13 settembre 2026: XXIV DOMENICA DEL TEMPO ORDINARIO “A”

LETTURE DEL GIORNO

Le letture di questa domenica ci parlano del perdono. Non un perdono superficiale, né la semplice rinuncia alla vendetta, ma la scelta di lasciare che la misericordia di Dio trasformi il nostro modo di vivere le relazioni.

La prima lettura, dal Siracide, ci pone una domanda concreta: come possiamo chiedere misericordia a Dio se noi stessi non siamo capaci di usarla verso chi ci ha fatto del male? Il rancore diventa un peso che ci imprigiona e permette al male ricevuto di continuare ad avere potere sulla nostra vita. Per questo la Parola ci invita a ricordare la nostra stessa fragilità: anche noi abbiamo bisogno di essere perdonati.

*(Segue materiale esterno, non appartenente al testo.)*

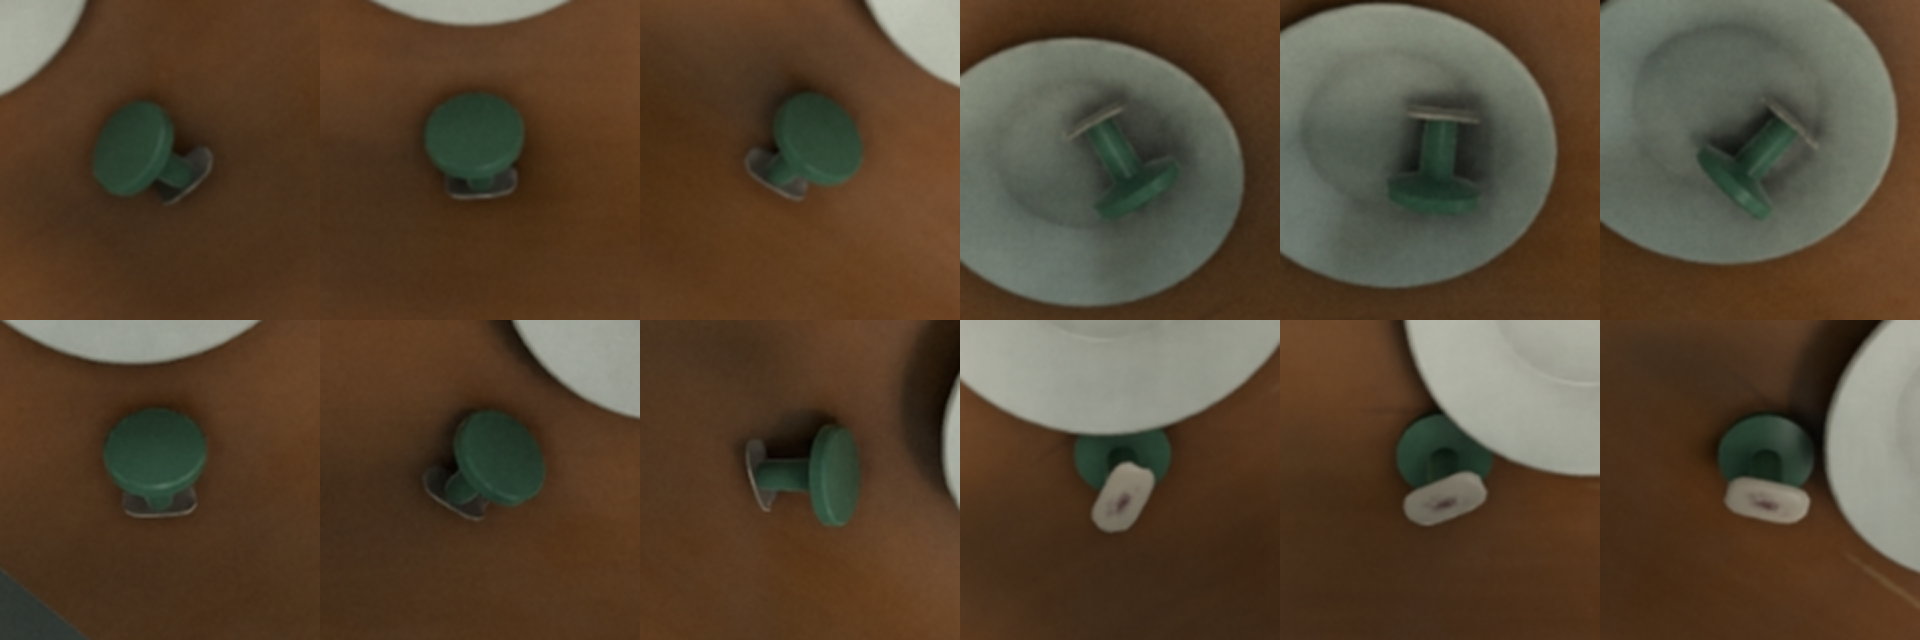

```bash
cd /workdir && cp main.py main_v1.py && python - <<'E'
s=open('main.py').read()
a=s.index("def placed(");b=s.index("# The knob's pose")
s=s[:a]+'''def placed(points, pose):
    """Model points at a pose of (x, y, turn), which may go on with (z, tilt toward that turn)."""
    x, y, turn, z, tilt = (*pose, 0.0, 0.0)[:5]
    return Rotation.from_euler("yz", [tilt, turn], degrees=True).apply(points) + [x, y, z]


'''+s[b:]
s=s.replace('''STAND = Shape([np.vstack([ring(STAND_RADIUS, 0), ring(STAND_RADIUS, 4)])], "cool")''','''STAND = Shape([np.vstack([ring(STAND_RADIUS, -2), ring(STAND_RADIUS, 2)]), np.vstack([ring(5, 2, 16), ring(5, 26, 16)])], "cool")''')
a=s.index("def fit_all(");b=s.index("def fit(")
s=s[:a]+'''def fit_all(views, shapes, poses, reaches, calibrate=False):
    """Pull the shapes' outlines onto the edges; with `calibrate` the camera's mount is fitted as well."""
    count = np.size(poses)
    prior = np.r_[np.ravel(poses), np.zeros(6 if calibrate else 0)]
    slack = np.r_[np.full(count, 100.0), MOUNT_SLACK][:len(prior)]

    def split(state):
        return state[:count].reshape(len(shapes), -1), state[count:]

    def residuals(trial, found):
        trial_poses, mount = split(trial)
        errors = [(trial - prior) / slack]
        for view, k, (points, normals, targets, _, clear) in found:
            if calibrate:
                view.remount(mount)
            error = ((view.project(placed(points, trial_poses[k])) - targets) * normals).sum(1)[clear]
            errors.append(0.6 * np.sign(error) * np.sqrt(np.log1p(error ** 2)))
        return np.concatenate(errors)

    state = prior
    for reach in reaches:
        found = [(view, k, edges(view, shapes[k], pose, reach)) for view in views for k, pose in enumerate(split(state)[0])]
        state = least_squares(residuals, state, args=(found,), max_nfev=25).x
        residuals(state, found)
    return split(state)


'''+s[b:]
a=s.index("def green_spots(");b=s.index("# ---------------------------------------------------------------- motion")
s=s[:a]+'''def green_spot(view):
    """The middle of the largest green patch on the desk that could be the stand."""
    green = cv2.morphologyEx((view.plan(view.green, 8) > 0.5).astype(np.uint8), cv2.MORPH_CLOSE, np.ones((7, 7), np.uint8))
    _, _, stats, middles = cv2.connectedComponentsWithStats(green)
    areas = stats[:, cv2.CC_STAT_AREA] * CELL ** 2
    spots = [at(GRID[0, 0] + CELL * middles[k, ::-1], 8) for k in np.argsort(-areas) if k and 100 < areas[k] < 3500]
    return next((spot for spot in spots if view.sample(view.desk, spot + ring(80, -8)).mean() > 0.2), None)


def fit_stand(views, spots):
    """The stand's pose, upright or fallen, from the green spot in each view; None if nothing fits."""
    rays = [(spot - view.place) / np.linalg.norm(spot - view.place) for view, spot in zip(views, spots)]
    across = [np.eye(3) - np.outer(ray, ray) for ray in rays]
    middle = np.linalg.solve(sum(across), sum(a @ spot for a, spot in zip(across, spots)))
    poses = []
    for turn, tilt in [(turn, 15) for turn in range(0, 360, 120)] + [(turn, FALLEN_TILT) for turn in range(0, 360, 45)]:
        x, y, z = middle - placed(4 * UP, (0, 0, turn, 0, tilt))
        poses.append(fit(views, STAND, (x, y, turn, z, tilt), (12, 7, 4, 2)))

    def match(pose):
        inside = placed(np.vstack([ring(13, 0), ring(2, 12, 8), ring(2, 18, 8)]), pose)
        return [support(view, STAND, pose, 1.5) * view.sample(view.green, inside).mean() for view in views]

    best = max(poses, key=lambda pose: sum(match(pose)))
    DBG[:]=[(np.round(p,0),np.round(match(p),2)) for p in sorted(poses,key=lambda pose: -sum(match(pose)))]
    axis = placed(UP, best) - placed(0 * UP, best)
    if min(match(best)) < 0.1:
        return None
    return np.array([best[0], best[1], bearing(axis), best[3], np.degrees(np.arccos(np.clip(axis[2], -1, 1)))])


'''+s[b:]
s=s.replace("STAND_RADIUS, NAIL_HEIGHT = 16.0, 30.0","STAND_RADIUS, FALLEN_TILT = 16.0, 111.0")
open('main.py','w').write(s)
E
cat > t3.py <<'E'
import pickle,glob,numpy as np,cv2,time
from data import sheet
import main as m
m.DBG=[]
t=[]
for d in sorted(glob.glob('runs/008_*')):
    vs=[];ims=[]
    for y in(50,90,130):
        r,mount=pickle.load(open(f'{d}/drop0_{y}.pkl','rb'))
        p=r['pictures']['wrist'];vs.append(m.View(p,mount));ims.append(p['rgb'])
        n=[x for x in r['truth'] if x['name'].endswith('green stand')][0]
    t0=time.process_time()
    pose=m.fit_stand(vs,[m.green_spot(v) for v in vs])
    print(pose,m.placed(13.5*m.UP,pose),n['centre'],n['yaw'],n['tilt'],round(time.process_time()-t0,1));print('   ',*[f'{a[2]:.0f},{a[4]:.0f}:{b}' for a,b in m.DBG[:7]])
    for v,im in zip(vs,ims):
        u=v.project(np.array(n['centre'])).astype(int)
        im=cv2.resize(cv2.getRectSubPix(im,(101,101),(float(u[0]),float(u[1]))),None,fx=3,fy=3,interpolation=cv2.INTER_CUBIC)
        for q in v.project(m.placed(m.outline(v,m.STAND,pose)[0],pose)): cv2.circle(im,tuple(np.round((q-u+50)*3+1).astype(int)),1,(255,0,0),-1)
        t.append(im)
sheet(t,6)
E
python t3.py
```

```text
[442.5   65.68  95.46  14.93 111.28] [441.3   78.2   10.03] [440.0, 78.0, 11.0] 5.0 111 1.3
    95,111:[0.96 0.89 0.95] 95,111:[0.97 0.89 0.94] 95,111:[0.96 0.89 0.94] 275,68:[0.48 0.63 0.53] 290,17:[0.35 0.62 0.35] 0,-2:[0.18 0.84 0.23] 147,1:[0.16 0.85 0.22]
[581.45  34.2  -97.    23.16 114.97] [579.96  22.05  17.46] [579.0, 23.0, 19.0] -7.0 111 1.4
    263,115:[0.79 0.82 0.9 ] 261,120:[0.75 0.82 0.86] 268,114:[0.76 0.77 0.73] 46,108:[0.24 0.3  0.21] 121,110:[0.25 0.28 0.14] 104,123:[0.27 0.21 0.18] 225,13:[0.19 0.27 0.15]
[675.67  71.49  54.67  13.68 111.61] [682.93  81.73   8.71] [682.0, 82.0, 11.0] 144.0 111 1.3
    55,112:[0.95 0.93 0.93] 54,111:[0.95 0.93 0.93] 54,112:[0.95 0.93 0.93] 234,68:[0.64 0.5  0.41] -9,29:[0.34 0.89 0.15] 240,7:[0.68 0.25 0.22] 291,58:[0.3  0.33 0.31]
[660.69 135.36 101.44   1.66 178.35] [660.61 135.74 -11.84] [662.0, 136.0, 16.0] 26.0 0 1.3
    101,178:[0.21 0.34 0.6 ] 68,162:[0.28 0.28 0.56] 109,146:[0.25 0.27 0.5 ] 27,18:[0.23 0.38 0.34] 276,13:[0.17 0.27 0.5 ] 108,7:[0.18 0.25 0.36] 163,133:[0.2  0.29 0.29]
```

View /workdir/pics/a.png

San Paolo, nella seconda lettura, afferma che “nessuno di noi vive per se stesso e nessuno muore per se stesso”. La nostra vita appartiene al Signore. Non siamo quindi chiamati a diventare giudici dei nostri fratelli: ciascuno appartiene al Signore e davanti a lui siamo tutti bisognosi di misericordia.

Nel Vangelo Pietro domanda a Gesù quante volte debba perdonare il fratello. Pensa forse di essere già molto generoso proponendo “fino a sette volte”. Gesù risponde: “Non ti dico fino a sette volte, ma fino a settanta volte sette”. Non stabilisce semplicemente un numero: ci dice che il perdono cristiano non può essere rinchiuso dentro un limite. La misura è la misericordia stessa di Dio.

La parabola del servo che ha ricevuto il perdono di un debito enorme e poi non è stato capace di perdonare un piccolo debito mette in luce una contraddizione che può riguardare anche noi. Possiamo chiedere continuamente perdono a Dio e, nello stesso tempo, essere severi e inflessibili con gli altri. Il servo non ha saputo perdonare perché non ha lasciato entrare nel cuore il perdono che aveva ricevuto.

Perdonare non significa dire che il male non è accaduto, né giustificare l’ingiustizia. Significa scegliere di non lasciare che il male ricevuto continui a governare il nostro cuore. È difficile, soprattutto quando la ferita è profonda; per questo abbiamo bisogno di guardare a Cristo, che sulla croce ha scelto di non rispondere al male con altro male. Ogni volta che rinunciamo al rancore, facciamo il primo passo verso la riconciliazione e scegliamo di non restituire il male con altro male, rendiamo visibile nel mondo qualcosa del volto di Dio.

Il cristiano è colui che, avendo sperimentato la misericordia, impara a diventare misericordia per gli altri.